Que toutefois, M.Y... n'a non seulement, jamais évoqué cette difficulté devant le juge de la mise en état, alors que son épouse avait revendiqué les clés de l'appartement avant de saisir ce dernier (Cf. lettre en ce sens le 12 avril 2000) mais encore, a fait valoir devant le juge qu'il réglait seul les charges, justifiant ainsi implicitement la détention des clés ;

Que la soeur de Mme X... atteste également qu'Annie X... n'a pas fréquenté le Lavandou depuis sa séparation, hormis en l'an 2000 ;

Que par ailleurs, Mme X... justifie de locations saisonnières en 2001,2002,2003, et 2004 ;

Qu'en outre, le courrier adressé par M.Y... à Mme X..., confirme les difficultés auxquelles elle se heurtait toujours pour se rendre à l'immeuble du Lavandou, et qu'en tout cas, elle n'en avait pas la libre disposition ;

Que c'est ainsi que M.Y... lui écrivait le 17 / 06 / 2004 qu'il serait au Lavandou au mois d'août, lui précisant : " Le Lavandou reste à ta disposition comme les années passées " si tu le désires " au mois de juillet et septembre de cette année " ;

Que ce courrier démontre d'une part, que comme en l'an 2000, et ce tel que cela résulte de l'ordonnance du juge de la mise en état, c'est M.Y... qui décide de la période où il veut se rendre au Lavandou, sans se soucier des éventuelles contraintes, ou souhaits de Mme X... et d'autre part, qu'il lui impose les périodes pendant lesquelles elle peut s'y rendre, qu'il limite qui plus est, à deux mois sur l'année et qu'il détermine unilatéralement.

Qu'en outre, il est rapporté la preuve que l'avocat de Mme X... a du solliciter auprès de celui de M.Y... le 18 avril 2005, la remise des clés du Lavandou qui ont été adressées le 15 avril 2005, pour que l'expert désigné par l'ordonnance du 1er avril 2005 puisse vaquer à sa mission (Cf.
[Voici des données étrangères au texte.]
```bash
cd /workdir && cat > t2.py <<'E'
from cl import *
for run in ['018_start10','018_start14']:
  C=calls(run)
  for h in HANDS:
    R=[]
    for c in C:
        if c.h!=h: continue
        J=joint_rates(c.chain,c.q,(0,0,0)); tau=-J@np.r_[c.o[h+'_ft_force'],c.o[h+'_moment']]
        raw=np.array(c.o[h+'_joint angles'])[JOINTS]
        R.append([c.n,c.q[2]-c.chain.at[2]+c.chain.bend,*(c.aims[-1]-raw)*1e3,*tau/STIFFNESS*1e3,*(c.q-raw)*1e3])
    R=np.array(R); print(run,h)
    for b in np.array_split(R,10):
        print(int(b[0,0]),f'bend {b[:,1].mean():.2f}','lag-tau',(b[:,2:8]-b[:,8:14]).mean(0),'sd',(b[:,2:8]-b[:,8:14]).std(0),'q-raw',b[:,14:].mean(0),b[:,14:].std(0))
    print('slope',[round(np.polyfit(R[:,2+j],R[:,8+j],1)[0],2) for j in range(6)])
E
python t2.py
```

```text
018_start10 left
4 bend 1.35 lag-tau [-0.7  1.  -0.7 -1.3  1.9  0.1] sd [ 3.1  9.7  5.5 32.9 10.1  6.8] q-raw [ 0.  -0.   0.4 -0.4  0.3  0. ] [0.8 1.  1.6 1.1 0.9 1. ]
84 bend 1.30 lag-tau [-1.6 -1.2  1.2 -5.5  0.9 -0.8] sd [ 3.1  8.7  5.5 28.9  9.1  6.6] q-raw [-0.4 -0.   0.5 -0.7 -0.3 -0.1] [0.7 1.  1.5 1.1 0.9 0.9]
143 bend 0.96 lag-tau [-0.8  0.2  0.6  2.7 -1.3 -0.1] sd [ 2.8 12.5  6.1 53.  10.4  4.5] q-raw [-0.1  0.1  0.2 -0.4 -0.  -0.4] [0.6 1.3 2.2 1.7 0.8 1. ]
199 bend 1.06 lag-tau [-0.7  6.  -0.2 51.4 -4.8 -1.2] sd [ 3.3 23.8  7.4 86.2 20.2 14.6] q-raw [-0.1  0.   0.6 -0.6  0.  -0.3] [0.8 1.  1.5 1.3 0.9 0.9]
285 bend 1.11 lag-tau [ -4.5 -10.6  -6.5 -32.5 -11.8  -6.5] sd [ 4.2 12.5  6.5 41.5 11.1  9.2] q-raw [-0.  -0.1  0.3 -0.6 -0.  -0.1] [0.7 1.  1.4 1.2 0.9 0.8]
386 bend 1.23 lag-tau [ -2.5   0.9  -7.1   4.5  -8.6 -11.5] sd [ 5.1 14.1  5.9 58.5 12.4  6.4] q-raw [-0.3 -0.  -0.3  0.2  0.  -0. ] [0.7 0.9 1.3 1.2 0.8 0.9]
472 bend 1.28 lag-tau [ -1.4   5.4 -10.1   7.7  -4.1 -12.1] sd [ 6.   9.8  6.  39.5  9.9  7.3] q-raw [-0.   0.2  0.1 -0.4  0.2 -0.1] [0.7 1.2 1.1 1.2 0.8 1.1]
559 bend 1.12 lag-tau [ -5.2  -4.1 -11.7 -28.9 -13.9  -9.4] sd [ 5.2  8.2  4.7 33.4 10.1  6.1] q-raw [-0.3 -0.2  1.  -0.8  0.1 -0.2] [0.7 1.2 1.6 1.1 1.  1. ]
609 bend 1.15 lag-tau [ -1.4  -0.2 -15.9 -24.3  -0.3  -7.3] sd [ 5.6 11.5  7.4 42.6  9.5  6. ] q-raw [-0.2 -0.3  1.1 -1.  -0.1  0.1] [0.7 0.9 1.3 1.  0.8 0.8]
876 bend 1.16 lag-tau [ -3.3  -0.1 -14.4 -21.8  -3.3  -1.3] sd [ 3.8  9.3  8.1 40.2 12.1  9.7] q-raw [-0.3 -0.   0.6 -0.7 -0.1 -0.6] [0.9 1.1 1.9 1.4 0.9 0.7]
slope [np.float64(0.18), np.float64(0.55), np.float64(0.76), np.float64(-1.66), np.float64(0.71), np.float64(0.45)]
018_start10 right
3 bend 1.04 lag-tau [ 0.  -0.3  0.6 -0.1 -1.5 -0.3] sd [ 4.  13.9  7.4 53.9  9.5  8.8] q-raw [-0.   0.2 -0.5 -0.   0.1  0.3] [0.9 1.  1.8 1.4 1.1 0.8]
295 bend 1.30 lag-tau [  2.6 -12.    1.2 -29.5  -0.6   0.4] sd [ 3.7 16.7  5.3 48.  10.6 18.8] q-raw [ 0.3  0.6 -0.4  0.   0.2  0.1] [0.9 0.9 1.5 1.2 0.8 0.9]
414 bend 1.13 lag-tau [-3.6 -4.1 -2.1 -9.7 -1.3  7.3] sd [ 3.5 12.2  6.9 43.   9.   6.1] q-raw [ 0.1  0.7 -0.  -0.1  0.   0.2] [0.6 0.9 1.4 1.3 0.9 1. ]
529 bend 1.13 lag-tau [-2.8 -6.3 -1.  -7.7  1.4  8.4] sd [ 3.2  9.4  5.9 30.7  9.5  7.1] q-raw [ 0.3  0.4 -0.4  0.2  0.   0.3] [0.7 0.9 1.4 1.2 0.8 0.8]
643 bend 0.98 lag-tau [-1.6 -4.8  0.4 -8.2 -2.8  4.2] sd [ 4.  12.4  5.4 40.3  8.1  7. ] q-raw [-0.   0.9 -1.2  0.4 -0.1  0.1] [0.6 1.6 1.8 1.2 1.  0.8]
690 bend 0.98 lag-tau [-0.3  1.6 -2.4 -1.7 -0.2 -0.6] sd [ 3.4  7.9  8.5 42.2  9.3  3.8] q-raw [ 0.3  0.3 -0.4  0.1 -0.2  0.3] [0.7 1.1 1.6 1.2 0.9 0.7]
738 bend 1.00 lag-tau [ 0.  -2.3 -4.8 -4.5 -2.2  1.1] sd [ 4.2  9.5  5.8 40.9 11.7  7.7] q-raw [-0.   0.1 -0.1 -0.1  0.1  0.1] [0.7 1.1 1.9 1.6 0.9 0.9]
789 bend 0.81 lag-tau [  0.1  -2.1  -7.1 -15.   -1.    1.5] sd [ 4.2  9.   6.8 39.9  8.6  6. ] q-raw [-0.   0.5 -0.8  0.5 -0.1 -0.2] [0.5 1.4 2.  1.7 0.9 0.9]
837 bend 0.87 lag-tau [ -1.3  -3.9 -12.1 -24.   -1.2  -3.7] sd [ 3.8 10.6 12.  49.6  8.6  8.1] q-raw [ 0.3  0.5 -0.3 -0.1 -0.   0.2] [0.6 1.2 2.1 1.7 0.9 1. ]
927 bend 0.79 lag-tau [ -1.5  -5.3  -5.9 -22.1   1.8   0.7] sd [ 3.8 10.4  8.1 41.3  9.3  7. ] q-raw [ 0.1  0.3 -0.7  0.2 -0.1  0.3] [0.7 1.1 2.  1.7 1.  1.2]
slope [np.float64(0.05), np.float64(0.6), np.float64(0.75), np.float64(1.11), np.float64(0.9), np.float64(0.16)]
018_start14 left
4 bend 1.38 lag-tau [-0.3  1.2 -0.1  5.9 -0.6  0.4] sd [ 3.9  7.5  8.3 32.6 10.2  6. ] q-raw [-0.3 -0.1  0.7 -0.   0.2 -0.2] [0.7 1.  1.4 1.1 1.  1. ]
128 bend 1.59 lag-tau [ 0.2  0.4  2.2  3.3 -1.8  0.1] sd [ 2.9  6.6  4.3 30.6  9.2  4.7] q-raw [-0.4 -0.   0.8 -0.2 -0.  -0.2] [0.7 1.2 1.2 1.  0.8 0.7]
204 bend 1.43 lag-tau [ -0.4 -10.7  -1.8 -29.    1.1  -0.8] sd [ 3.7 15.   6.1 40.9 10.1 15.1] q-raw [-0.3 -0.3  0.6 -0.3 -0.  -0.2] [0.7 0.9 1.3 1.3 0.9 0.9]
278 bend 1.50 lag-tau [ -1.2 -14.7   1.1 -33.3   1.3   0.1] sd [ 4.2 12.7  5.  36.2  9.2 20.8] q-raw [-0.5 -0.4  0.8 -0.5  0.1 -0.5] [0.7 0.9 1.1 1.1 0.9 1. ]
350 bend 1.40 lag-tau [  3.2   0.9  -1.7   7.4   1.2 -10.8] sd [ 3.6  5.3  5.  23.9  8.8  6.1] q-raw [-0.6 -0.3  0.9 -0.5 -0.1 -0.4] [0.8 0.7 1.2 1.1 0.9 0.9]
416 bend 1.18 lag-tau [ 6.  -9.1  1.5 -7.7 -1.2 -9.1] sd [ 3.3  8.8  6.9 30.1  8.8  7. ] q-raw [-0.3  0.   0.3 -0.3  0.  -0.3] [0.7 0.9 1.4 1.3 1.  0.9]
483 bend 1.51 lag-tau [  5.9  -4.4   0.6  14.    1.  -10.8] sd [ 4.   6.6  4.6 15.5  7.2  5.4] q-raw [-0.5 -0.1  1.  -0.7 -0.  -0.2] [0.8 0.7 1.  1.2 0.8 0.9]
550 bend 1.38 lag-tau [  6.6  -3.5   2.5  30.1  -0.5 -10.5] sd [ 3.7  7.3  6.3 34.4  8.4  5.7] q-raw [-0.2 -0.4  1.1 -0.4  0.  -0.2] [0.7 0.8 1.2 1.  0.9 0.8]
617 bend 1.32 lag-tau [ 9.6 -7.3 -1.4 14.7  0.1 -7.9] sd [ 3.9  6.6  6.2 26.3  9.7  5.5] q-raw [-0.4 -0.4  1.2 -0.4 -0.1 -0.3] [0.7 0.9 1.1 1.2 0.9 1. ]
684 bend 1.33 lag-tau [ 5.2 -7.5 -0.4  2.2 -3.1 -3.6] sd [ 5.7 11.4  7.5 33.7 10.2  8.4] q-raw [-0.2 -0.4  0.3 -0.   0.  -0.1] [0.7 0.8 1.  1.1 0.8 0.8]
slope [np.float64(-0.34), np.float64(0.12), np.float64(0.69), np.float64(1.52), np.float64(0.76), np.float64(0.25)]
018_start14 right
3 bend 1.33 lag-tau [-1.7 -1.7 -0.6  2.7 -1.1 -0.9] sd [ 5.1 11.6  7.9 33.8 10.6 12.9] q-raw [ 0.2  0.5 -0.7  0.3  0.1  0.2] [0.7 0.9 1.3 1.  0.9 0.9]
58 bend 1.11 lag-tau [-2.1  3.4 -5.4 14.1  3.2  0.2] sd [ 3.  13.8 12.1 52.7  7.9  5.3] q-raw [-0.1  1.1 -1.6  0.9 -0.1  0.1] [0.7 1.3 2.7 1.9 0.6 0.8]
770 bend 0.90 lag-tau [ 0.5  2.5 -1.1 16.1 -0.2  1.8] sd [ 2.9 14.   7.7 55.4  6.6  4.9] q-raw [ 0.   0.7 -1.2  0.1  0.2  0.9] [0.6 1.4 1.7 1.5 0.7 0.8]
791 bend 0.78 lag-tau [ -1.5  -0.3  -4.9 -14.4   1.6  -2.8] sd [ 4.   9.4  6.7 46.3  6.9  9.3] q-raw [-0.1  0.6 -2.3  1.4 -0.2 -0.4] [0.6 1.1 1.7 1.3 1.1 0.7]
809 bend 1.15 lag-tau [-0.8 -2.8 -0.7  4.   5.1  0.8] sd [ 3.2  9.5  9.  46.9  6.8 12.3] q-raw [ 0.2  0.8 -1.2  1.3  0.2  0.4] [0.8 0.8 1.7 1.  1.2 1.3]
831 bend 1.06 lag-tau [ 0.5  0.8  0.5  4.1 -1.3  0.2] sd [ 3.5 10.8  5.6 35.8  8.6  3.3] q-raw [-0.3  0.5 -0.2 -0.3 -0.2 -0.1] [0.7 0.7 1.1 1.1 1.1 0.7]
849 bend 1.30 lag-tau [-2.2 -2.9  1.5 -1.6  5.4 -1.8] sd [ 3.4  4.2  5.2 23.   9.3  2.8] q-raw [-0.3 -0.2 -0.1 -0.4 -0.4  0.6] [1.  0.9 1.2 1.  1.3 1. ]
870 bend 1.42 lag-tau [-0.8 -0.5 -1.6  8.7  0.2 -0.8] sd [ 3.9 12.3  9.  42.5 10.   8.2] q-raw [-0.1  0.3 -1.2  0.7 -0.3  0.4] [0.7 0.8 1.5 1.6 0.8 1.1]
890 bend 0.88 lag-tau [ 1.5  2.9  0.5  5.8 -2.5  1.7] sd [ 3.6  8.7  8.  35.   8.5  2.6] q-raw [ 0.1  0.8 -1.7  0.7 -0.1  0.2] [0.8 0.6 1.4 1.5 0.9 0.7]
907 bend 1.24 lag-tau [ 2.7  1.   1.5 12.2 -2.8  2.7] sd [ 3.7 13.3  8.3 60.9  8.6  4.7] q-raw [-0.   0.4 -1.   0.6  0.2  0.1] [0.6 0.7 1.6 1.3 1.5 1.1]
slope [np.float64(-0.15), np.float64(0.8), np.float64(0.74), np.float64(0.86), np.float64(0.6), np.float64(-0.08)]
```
Courriers échangés entre les avocats des 15 et 18 avril 2005.

Attendu qu'il en résulte ainsi, que Mme X... rapporte la preuve qu'elle n'avait pas la libre disposition de ce bien de communauté, n'en possédait pas les clés, et n'avait aucune liberté d'y séjourner lorsqu'elle le désirait.

Que l'époux soutient en défense devant la Cour, que pour que la demande d'indemnité d'occupation sollicitée par son ex-épouse prospère, encore faudrait-il qu'il en ait eu la jouissance exclusive, ce qui n'est pas le cas en l'espèce dans la mesure où il se rendait au Lavandou avec les enfants ; que toutefois, le fait qu'il y aille avec les enfants du couple, ne donne pas pour autant à Mme X... la libre disposition de l'immeuble du LAVANDOU à laquelle elle était en droit de prétendre, s'agissant d'un immeuble de communauté.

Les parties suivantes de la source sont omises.